В больнице диагноз врача подтвердился. Веру положили в палату под строгим наблюдением врачей, да и Владимир не отходил от возлюбленной ни на шаг, сидел и спал подле неё.

Состояние больной было тяжёлым: Вера лежала в бреду. Владимир до последнего верил в счастливый исход, и эта вера, как ему казалось, начала оправдываться: приступы горячки становились всё реже, горячий лоб постепенно холодел, испарины на теле исчезли. Но это был лишь видимый успех, на самом деле с отступлением горячки отступал от борьбы и сам организм – слабое пламя свечи начало угасать. В три часа по полудню Вера умерла…


XI

На этом слове он остановился и не знал, что дальше говорить. Глаза его, истерзанные беспрерывной печалью, потемнели и опустились в пол. Я тоже не знал, что ему сказать. В таком молчании мы проехали несколько минут, покуда за окнами маршрутки полоса улиц и домов не сменилась мельканием высоких деревьев.

– Скоро будет ваша остановка? – разрезав тишину, наконец, спросил я.

– Да, – ответил он и едко улыбнулся. Я догадался почему: за лесом оставалось городское кладбище.

– Простите, что начал вас допекать своими расспросами.

– Да ничего, – ответил он мне и его лицо стало меняться от грусти и печали до радости и ехидства то ли над собой, то ли на до мной и обратно возвращаться до меланхолического выражения. – Я специально приехал в этот город к своему двоюродному брату, чтобы поставить точку в этом деле, и чёрт, оказывается это сделать труднее, чем я ожидал. – Он остановился и отвёл взгляд – над чем-то задумался. – Но, благодаря вам, – продолжил он, – сегодня сделаю то, что задумал.

– Напрасно вы так, – промолвил я, когда конечная остановка была совсем близко.

Незнакомец взглянул на меня, но ничего не ответил.

– Ваш поступок ничего не решит, – продолжил я, – планета не взорвётся, а мир не узнает о вашей любви, о вашей возлюбленной, о вашем друге.

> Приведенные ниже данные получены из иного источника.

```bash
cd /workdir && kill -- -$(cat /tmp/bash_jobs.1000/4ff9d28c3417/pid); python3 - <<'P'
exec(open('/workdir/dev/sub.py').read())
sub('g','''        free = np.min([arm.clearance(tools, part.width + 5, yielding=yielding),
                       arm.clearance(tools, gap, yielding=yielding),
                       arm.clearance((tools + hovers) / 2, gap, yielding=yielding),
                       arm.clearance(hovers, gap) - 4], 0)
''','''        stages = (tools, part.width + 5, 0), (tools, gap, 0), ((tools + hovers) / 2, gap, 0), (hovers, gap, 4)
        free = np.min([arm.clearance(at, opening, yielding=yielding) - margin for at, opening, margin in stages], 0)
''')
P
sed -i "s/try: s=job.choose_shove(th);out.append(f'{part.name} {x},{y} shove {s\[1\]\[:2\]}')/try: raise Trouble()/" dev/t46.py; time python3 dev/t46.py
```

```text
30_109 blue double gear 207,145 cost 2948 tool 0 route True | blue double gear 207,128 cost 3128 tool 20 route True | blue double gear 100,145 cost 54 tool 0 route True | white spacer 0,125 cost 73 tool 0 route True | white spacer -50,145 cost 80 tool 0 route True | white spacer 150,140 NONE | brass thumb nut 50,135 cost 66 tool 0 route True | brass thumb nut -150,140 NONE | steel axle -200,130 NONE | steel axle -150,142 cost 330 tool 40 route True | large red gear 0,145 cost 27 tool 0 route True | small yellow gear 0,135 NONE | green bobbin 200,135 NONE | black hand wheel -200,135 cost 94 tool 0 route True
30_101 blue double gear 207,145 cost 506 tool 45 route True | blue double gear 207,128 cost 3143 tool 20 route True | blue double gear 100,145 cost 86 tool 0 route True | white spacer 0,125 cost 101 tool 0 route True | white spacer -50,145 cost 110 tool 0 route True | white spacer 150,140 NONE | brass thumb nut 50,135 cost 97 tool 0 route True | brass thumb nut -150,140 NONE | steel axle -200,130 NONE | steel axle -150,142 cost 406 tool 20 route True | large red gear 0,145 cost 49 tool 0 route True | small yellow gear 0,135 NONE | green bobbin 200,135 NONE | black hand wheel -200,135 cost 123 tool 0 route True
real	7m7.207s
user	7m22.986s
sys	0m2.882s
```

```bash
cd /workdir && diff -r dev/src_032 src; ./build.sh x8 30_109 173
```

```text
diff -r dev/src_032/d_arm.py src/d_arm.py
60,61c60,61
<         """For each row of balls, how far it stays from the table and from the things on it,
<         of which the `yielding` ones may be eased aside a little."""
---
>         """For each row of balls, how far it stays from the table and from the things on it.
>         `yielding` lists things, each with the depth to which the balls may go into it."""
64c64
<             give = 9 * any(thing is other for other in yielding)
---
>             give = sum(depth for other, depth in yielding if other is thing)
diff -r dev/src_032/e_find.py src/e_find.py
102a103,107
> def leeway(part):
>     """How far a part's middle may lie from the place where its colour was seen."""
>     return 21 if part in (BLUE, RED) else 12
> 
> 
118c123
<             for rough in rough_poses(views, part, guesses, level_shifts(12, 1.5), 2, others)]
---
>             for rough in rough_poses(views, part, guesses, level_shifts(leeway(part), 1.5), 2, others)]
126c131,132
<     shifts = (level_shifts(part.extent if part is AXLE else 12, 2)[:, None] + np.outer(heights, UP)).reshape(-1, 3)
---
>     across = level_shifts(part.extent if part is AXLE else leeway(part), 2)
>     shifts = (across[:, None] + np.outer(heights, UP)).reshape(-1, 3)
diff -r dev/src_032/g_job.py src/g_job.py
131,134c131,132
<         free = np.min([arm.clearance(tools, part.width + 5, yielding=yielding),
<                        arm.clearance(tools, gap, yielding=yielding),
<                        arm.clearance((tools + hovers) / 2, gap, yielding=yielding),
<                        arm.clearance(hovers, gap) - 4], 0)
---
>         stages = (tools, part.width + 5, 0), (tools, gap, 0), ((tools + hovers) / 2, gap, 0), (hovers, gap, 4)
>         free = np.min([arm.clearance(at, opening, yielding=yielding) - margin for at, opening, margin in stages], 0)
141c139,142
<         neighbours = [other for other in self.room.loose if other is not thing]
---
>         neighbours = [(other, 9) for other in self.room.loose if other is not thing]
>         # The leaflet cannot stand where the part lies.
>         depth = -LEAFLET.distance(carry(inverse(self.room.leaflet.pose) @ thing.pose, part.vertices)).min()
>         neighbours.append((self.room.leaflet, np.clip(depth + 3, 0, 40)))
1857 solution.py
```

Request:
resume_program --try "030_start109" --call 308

– И хорошо, что не узнает. Я не хочу, чтобы обо мне кто-то знал, – сказал попутчик с волнением в голосе, наступая на остатки своего самолюбия. В это же время маршрутка остановилась, и её водитель обернулся через спинку сиденья и посмотрел на нас, мол, пора выходить.

– Ну, что ж…, прощайте. Приятно было с вами поговорить, – сказал он, как ни в чём небывало и подал мне руку.

– Не совершайте необратимых поступков. Лучше сделайте миру, что-то хорошее. Помните, люди живут, пока о них помнят, – и это всё, что я успел сказать ему.

Незнакомец вышел из маршрутки. Я уехал обратно домой. С тех пор я его больше никогда не встречал.

– Вот такая история, молодой человек.

– Невероятно, доктор.

– От чего вдруг?

– Вы верно угадали его имя.

– Откуда вам известно?!

– Доктор, а я, кажется, знаю вашего попутчика.

– Вы это серьёзно?

– Да, доктор. Двоюродный брат, к которому он приехал, это я. Сейчас он готовится к выставке фотографий «Деревня. Мгновения моей счастливой жизни».